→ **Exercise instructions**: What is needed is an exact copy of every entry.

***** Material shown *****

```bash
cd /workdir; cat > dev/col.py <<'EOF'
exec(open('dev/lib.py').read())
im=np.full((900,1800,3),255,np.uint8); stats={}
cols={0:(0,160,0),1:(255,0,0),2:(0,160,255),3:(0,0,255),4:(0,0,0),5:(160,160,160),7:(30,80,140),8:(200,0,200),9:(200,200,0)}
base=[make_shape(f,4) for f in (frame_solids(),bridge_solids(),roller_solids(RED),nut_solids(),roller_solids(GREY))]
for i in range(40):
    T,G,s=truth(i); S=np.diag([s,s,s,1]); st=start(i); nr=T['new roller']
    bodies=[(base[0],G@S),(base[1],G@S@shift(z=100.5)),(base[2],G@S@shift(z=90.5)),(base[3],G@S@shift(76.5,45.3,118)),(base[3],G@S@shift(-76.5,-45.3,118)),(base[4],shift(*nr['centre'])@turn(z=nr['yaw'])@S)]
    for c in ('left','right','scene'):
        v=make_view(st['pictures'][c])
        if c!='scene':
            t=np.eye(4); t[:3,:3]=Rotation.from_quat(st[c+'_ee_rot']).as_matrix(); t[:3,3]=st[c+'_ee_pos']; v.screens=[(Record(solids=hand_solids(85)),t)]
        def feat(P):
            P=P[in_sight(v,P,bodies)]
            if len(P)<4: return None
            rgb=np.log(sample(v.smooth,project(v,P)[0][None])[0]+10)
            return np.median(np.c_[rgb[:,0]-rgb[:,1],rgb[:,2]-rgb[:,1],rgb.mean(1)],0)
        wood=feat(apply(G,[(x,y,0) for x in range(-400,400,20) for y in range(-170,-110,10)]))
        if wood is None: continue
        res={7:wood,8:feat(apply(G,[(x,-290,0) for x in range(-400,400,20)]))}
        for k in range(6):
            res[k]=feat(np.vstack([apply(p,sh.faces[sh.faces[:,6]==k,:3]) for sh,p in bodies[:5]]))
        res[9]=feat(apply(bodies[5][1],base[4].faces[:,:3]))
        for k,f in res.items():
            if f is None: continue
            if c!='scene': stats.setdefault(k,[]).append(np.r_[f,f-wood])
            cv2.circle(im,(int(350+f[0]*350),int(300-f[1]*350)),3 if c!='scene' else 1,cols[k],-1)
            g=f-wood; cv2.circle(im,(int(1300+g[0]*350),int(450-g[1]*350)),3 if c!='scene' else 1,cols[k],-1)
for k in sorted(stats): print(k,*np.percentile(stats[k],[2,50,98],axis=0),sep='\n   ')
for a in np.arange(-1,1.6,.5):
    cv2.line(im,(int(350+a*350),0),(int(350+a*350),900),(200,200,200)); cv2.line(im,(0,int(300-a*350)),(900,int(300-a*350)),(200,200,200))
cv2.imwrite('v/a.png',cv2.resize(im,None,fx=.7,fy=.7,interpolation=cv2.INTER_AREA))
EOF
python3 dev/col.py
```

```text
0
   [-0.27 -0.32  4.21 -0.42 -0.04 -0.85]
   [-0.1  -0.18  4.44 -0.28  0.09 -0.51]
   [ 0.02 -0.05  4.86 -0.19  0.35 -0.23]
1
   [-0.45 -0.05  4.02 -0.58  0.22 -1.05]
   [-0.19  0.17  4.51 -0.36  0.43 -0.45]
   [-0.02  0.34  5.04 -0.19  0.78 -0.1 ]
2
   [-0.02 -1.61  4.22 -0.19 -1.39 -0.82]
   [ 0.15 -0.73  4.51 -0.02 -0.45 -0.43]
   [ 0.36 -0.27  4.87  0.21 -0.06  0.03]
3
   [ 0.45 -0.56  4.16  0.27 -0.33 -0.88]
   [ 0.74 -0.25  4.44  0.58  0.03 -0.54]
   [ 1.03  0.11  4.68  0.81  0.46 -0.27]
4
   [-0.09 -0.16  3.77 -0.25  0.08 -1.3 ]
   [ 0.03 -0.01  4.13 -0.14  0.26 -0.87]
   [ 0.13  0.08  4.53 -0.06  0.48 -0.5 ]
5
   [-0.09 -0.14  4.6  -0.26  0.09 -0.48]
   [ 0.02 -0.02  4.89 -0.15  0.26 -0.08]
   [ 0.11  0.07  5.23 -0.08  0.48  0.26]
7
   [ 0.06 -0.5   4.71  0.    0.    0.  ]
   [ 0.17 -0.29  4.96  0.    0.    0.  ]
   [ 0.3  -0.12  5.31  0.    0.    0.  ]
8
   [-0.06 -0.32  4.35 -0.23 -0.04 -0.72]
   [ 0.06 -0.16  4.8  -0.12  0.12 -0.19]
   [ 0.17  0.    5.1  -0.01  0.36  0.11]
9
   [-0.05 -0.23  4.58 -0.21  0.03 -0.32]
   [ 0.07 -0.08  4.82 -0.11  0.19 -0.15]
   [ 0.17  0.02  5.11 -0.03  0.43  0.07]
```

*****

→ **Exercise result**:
```bash
cd /workdir; cat > dev/col.py <<'EOF'
exec(open('dev/lib.py').read())
im=np.full((900,1800,3),255,np.uint8); stats={}
cols={0:(0,160,0),1:(255,0,0),2:(0,160,255),3:(0,0,255),4:(0,0,0),5:(160,160,160),7:(30,80,140),8:(200,0,200),9:(200,200,0)}
base=[make_shape(f,4) for f in (frame_solids(),bridge_solids(),roller_solids(RED),nut_solids(),roller_solids(GREY))]
for i in range(40):
    T,G,s=truth(i); S=np.diag([s,s,s,1]); st=start(i); nr=T['new roller']
    bodies=[(base[0],G@S),(base[1],G@S@shift(z=100.5)),(base[2],G@S@shift(z=90.5)),(base[3],G@S@shift(76.5,45.3,118)),(base[3],G@S@shift(-76.5,-45.3,118)),(base[4],shift(*nr['centre'])@turn(z=nr['yaw'])@S)]
    for c in ('left','right','scene'):
        v=make_view(st['pictures'][c])
        if c!='scene':
            t=np.eye(4); t[:3,:3]=Rotation.from_quat(st[c+'_ee_rot']).as_matrix(); t[:3,3]=st[c+'_ee_pos']; v.screens=[(Record(solids=hand_solids(85)),t)]
        def feat(P):
            P=P[in_sight(v,P,bodies)]
            if len(P)<4: return None
            rgb=np.log(sample(v.smooth,project(v,P)[0][None])[0]+10)
            return np.median(np.c_[rgb[:,0]-rgb[:,1],rgb[:,2]-rgb[:,1],rgb.mean(1)],0)
        wood=feat(apply(G,[(x,y,0) for x in range(-400,400,20) for y in range(-170,-110,10)]))
        if wood is None: continue
        res={7:wood,8:feat(apply(G,[(x,-290,0) for x in range(-400,400,20)]))}
        for k in range(6):
            res[k]=feat(np.vstack([apply(p,sh.faces[sh.faces[:,6]==k,:3]) for sh,p in bodies[:5]]))
        res[9]=feat(apply(bodies[5][1],base[4].faces[:,:3]))
        for k,f in res.items():
            if f is None: continue
            if c!='scene': stats.setdefault(k,[]).append(np.r_[f,f-wood])
            cv2.circle(im,(int(350+f[0]*350),int(300-f[1]*350)),3 if c!='scene' else 1,cols[k],-1)
            g=f-wood; cv2.circle(im,(int(1300+g[0]*350),int(450-g[1]*350)),3 if c!='scene' else 1,cols[k],-1)
for k in sorted(stats): print(k,*np.percentile(stats[k],[2,50,98],axis=0),sep='\n   ')
for a in np.arange(-1,1.6,.5):
    cv2.line(im,(int(350+a*350),0),(int(350+a*350),900),(200,200,200)); cv2.line(im,(0,int(300-a*350)),(900,int(300-a*350)),(200,200,200))
cv2.imwrite('v/a.png',cv2.resize(im,None,fx=.7,fy=.7,interpolation=cv2.INTER_AREA))
EOF
python3 dev/col.py
```

```text
0
   [-0.27 -0.32  4.21 -0.42 -0.04 -0.85]
   [-0.1  -0.18  4.44 -0.28  0.09 -0.51]
   [ 0.02 -0.05  4.86 -0.19  0.35 -0.23]
1
   [-0.45 -0.05  4.02 -0.58  0.22 -1.05]
   [-0.19  0.17  4.51 -0.36  0.43 -0.45]
   [-0.02  0.34  5.04 -0.19  0.78 -0.1 ]
2
   [-0.02 -1.61  4.22 -0.19 -1.39 -0.82]
   [ 0.15 -0.73  4.51 -0.02 -0.45 -0.43]
   [ 0.36 -0.27  4.87  0.21 -0.06  0.03]
3
   [ 0.45 -0.56  4.16  0.27 -0.33 -0.88]
   [ 0.74 -0.25  4.44  0.58  0.03 -0.54]
   [ 1.03  0.11  4.68  0.81  0.46 -0.27]
4
   [-0.09 -0.16  3.77 -0.25  0.08 -1.3 ]
   [ 0.03 -0.01  4.13 -0.14  0.26 -0.87]
   [ 0.13  0.08  4.53 -0.06  0.48 -0.5 ]
5
   [-0.09 -0.14  4.6  -0.26  0.09 -0.48]
   [ 0.02 -0.02  4.89 -0.15  0.26 -0.08]
   [ 0.11  0.07  5.23 -0.08  0.48  0.26]
7
   [ 0.06 -0.5   4.71  0.    0.    0.  ]
   [ 0.17 -0.29  4.96  0.    0.    0.  ]
   [ 0.3  -0.12  5.31  0.    0.    0.  ]
8
   [-0.06 -0.32  4.35 -0.23 -0.04 -0.72]
   [ 0.06 -0.16  4.8  -0.12  0.12 -0.19]
   [ 0.17  0.    5.1  -0.01  0.36  0.11]
9
   [-0.05 -0.23  4.58 -0.21  0.03 -0.32]
   [ 0.07 -0.08  4.82 -0.11  0.19 -0.15]
   [ 0.17  0.02  5.11 -0.03  0.43  0.07]
```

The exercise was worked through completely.